Contrails (those wispy trails left behind high flying jets) have increased over the period and may be important. But estimates of their global effect, even making very generous assumptions about their spread are small (Minnis et al, 2004 http://www-pm.larc.nasa.gov/sass/pub/journals/Minn... ). Aerosols are also known to have increased over this time, and so they are a natural candidate. However, simulations using the relatively straightforward 'direct effect' of aerosols (the increase in albedo of the planet due to the particle brightness) do not match the inferred changes. The final candidates are numerous interactions of aerosols with clouds, the so-called 'indirect effects'.
There are an ever increasing number of these 'indirect effects', but the two most discussed are the aerosol/cloud opacity interaction (more aerosols provide more sites for water to condense in clouds, thus cloud droplets are smaller and clouds become more opaque), and the cloud lifetime effect (smaller droplets make it more difficult to make drops big enough to rain, and so clouds live longer). Estimates of the importance of such effects vary widely, and while they are thought to be significant, the uncertainty associated with them is very large. These effects are nevertheless a necessary part of the suite of human-related forcings that are being assessed in order to understand the climate of the 20th Century.
It should however be stressed that there are as yet no completely convincing explanations that quantitatively match the (admittedly uncertain) observations of this phenomena (Liepert and Lohmann, 2004 http://www.ldeo.columbia.edu/%7Eliepert/papers/200... ).
http://www.realclimate.org/index.php?p=105
And the second article contained:
Why is solar radiation changing? From observations we can separate cloud-free skies and cloudy conditions. We can hence infer clouds or atmospheric transparency as possible causes for the dimming. In my study of the US data I identified clouds as the main reason for the dimming of sunlight. Only about a fifth of the dimming could be observed during cloud-free conditions.

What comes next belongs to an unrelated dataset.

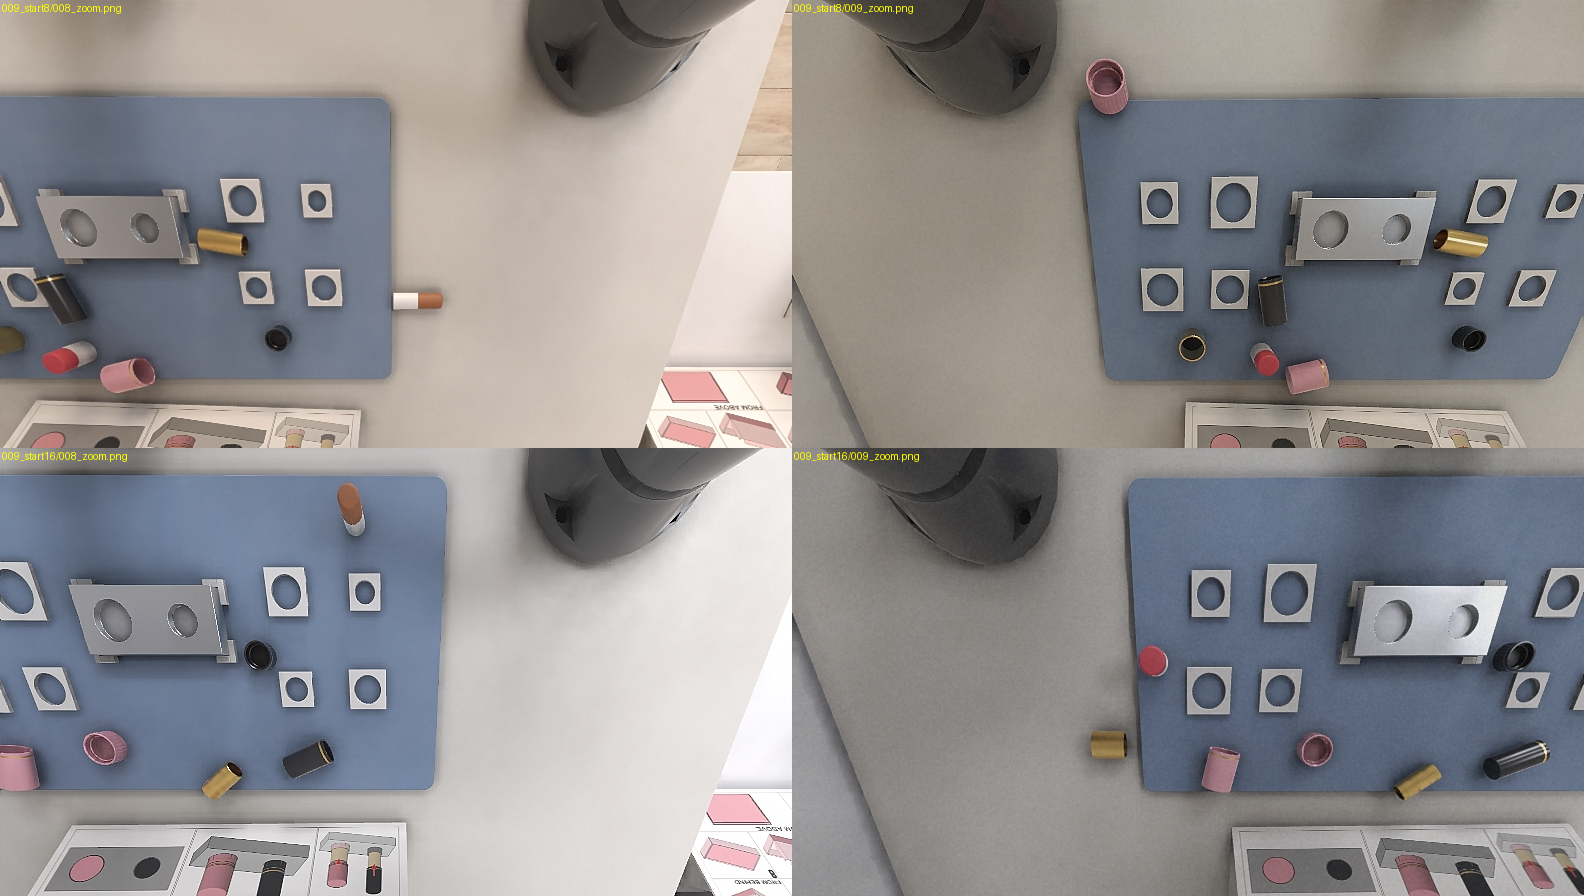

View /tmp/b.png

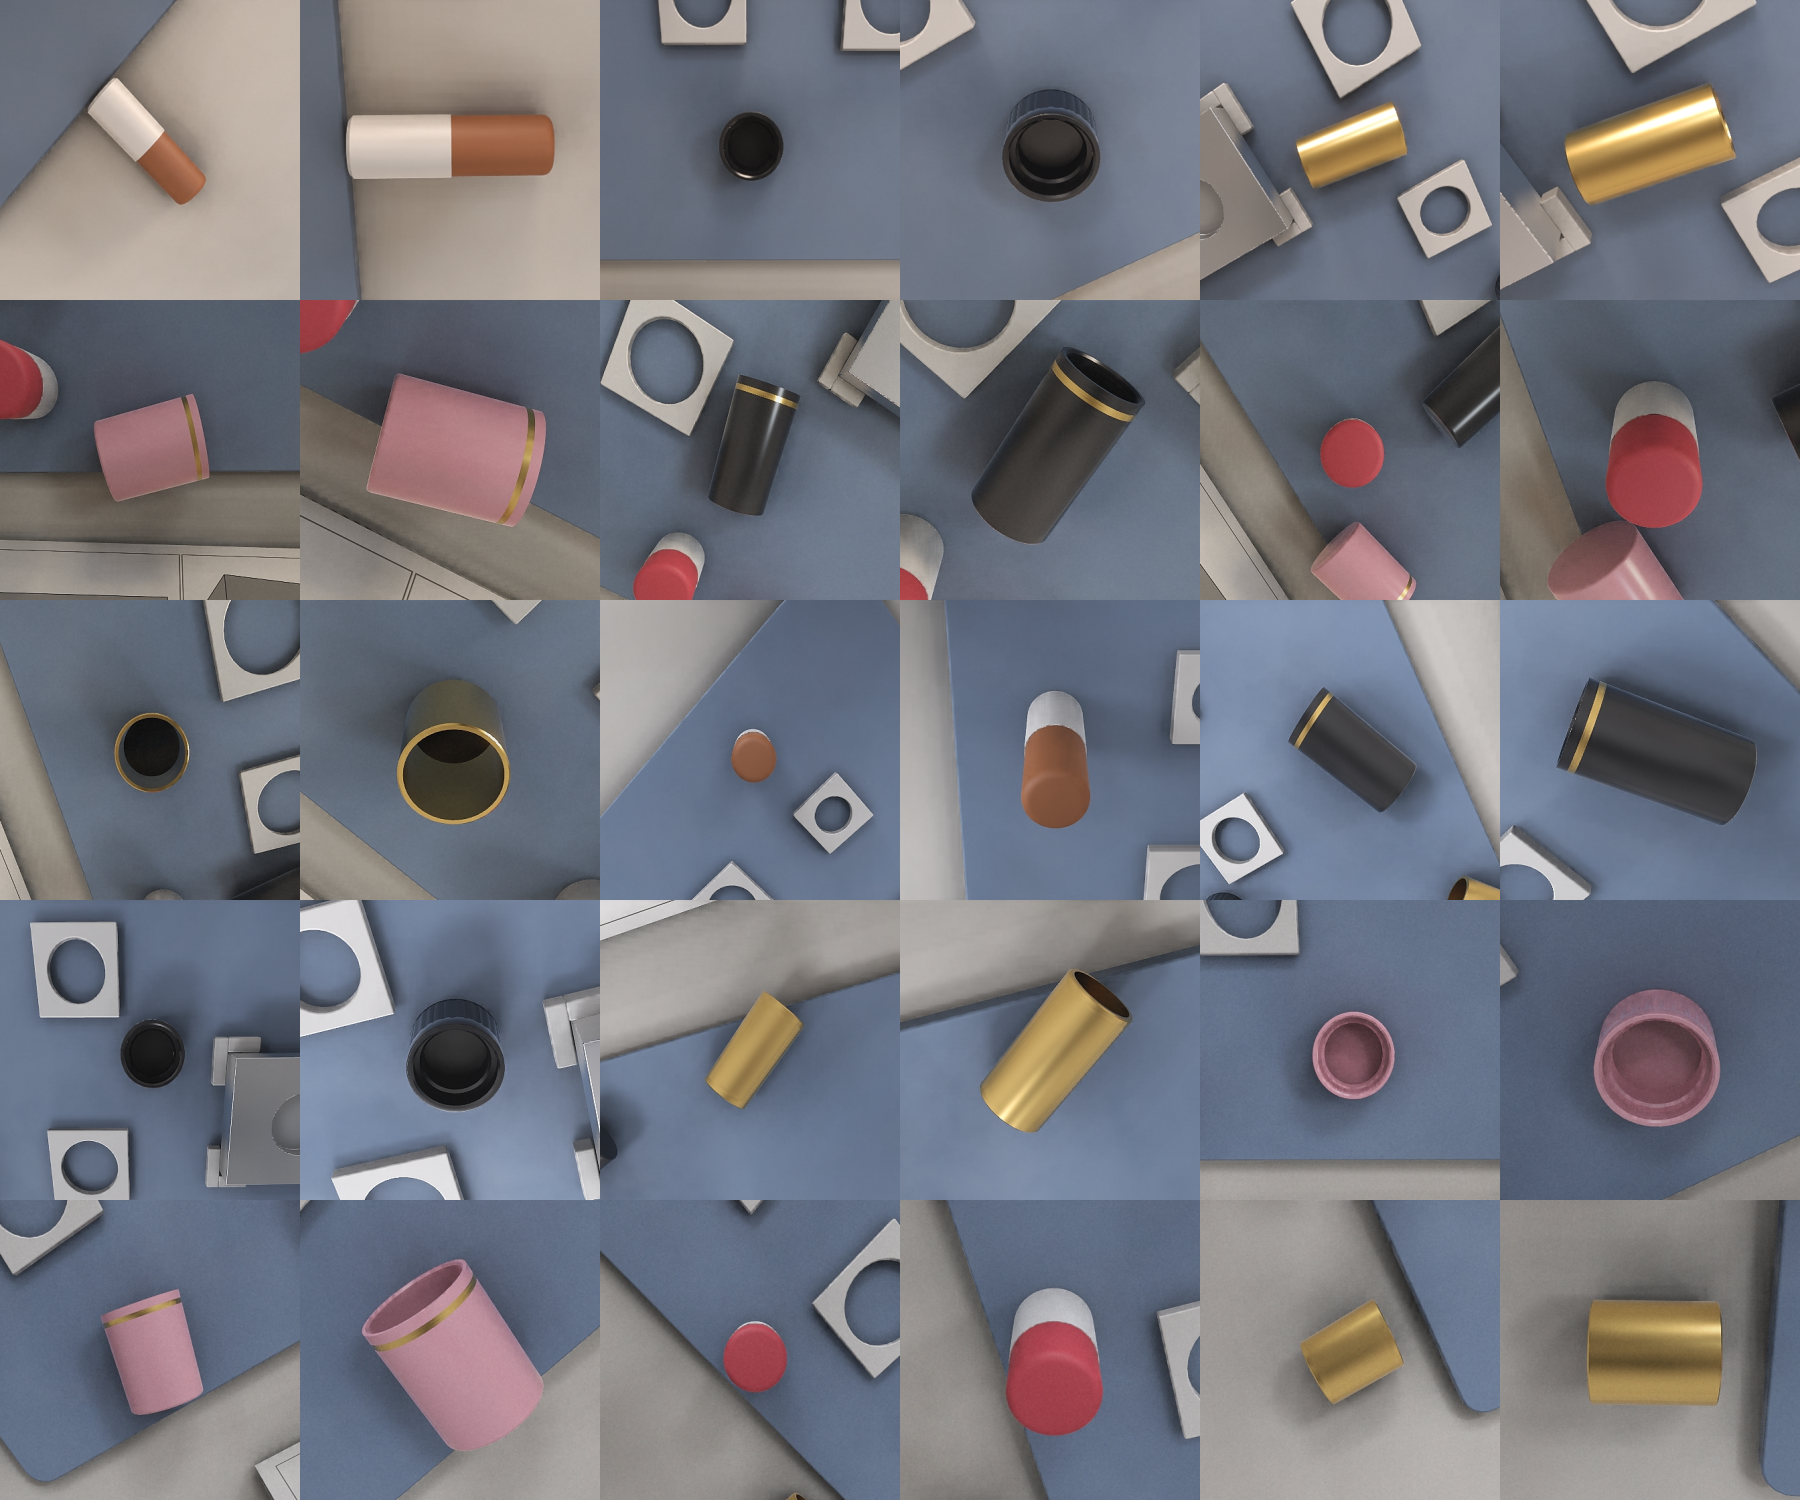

Why should the atmospheric transparency change at all in cloud-free conditions? V. Ramanathan explained it in the BBC documentary. Sunlight is reflected by air pollution or absorbed in the atmosphere before it reaches the ground. Field campaigns like INDOEX http://www-indoex.ucsd.edu/ show this clearly (well, not "clearly" in the literal sense!). Advanced climate models include this "direct" aerosol effect and base their inputs on experiments like INDOEX.
Why should clouds change? Global warming for example. Surprised? Most climate simulations predict some "global dimming" due to the water vapor and cloud feedback of greenhouse gas forced global warming. Global warming, however, affects the entire atmosphere whereas global dimming is only a surface and near-surface phenomena. Hence global warming and global dimming are not exclusive or contradictory. (Incidentally, the decline of solar energy at the surface inferred in my study is about 60% of the increasing longwave radiation in a typical global warming climate simulation (Feichter et al. 2004 http://www.ldeo.columbia.edu/~liepert/biblio.html )). With global warming, atmospheric moisture increases and this makes the atmosphere slightly less transparent to sunlight. Furthermore once clouds are formed, they tend to hold more water and therefore look a little darker.